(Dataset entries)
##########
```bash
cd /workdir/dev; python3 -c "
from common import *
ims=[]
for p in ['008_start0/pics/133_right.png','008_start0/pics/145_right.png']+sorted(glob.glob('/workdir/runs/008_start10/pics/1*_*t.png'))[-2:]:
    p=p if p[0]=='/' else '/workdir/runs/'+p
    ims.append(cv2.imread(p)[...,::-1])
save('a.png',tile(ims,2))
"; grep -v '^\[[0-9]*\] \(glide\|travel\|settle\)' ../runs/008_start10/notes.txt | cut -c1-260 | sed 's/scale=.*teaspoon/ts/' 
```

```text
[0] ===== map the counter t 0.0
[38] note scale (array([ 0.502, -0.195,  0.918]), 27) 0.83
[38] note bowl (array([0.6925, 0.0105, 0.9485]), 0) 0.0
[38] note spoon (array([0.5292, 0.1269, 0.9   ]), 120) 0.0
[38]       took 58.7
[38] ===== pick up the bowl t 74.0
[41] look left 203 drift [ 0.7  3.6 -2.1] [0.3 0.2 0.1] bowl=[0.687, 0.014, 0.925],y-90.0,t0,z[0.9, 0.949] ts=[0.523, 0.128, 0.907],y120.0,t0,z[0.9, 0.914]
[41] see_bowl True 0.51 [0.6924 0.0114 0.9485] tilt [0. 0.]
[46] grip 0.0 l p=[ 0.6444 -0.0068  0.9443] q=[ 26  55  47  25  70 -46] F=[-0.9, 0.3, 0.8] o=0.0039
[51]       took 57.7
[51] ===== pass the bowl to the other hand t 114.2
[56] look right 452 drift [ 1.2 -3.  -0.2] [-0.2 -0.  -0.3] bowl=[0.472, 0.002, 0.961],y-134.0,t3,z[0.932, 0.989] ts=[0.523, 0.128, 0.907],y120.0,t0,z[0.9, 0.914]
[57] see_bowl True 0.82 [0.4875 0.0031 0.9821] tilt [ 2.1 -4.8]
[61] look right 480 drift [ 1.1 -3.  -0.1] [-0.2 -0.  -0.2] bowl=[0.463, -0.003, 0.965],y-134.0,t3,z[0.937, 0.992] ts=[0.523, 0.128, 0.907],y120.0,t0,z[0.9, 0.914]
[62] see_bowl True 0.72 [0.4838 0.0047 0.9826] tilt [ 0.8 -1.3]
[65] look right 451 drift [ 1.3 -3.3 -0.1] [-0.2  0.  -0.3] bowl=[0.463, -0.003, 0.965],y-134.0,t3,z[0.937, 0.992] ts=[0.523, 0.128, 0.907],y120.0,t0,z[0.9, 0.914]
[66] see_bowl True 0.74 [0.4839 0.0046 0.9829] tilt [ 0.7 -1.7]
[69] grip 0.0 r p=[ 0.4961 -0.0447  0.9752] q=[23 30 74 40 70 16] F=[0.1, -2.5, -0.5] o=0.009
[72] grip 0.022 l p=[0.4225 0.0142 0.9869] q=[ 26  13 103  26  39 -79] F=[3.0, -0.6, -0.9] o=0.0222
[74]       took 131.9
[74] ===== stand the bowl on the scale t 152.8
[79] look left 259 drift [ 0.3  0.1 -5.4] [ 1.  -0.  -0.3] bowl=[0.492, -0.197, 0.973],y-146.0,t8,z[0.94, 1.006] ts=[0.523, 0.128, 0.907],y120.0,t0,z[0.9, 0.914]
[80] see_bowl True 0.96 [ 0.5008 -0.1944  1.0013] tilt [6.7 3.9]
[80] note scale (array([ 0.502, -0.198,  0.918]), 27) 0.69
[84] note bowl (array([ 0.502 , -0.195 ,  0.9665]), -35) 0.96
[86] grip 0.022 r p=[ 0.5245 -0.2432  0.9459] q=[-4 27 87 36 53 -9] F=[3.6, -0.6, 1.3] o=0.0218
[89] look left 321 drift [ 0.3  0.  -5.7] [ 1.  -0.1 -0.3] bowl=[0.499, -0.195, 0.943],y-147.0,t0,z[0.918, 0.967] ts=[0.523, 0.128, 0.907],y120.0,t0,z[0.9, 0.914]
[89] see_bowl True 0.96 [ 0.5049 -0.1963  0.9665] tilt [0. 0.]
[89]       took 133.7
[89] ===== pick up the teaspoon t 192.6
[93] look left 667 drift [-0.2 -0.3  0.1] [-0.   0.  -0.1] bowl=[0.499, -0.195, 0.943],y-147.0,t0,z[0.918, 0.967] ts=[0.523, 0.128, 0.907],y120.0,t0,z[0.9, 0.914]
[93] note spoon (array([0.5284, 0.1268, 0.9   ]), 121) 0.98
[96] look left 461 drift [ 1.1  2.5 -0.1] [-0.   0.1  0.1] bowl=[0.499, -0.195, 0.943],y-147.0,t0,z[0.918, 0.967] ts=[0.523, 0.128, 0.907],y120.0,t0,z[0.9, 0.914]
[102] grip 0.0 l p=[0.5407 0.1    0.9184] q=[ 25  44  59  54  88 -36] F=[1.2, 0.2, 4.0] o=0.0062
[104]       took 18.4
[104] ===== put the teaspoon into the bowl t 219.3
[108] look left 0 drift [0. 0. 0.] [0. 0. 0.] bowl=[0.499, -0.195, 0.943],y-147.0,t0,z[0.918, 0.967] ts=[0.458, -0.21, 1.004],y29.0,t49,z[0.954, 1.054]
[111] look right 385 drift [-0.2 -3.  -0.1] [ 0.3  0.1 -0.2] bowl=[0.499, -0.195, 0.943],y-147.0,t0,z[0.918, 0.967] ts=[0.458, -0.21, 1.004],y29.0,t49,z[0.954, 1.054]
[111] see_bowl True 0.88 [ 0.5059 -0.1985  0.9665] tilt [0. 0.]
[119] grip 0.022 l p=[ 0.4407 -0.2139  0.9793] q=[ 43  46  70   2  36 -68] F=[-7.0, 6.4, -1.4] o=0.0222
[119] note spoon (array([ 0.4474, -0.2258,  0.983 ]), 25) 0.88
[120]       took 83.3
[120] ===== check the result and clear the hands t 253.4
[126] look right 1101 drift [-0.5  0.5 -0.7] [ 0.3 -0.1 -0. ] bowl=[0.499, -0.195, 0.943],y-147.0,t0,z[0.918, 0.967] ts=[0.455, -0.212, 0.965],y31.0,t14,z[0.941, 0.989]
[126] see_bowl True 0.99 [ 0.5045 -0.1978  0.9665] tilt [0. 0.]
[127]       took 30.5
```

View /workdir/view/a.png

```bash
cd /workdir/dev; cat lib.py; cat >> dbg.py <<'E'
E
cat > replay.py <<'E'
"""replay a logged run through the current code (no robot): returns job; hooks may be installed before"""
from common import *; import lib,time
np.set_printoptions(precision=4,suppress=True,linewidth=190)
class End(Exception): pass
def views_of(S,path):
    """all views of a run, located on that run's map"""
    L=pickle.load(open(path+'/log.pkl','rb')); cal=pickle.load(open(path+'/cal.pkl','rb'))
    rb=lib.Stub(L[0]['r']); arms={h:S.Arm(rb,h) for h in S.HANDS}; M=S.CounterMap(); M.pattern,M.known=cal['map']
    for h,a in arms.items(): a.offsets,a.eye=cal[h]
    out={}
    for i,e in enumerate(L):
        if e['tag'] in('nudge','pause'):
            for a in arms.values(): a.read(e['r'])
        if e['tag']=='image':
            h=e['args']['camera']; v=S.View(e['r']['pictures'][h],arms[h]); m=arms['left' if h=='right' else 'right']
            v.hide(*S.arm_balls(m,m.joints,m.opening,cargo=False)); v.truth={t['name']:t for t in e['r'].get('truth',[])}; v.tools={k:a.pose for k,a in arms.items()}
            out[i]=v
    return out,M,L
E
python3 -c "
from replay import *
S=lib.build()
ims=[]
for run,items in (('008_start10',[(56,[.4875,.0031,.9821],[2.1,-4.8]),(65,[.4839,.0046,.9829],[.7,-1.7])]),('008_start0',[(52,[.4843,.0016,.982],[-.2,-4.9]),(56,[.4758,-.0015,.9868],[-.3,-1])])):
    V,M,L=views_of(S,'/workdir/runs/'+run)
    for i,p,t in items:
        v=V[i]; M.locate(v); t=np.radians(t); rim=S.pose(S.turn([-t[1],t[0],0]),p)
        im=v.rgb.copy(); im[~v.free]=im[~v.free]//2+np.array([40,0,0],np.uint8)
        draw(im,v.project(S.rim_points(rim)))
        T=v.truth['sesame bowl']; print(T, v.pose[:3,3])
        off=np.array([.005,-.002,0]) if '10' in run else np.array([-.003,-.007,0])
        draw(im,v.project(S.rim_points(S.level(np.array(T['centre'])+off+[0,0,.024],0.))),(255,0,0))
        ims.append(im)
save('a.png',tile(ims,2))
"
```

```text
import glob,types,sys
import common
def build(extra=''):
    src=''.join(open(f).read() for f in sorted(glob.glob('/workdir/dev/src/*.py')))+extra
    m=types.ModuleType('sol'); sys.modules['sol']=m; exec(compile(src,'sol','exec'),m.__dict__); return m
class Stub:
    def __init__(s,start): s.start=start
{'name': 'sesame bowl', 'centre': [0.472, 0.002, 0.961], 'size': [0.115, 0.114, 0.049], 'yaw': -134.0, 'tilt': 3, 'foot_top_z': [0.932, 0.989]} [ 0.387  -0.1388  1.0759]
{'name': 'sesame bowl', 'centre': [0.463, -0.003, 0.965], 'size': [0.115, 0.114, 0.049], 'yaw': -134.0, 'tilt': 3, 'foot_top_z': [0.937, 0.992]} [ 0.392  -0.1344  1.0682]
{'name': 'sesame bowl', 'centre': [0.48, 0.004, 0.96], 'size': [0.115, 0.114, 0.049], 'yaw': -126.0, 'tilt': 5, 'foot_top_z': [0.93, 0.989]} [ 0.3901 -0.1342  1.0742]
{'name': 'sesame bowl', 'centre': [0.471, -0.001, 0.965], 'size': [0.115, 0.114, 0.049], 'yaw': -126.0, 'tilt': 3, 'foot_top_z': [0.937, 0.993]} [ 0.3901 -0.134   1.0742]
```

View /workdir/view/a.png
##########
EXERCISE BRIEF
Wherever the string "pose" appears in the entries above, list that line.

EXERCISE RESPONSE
            v.hide(*S.arm_balls(m,m.joints,m.opening,cargo=False)); v.truth={t['name']:t for t in e['r'].get('truth',[])}; v.tools={k:a.pose for k,a in arms.items()}
        v=V[i]; M.locate(v); t=np.radians(t); rim=S.pose(S.turn([-t[1],t[0],0]),p)
        T=v.truth['sesame bowl']; print(T, v.pose[:3,3])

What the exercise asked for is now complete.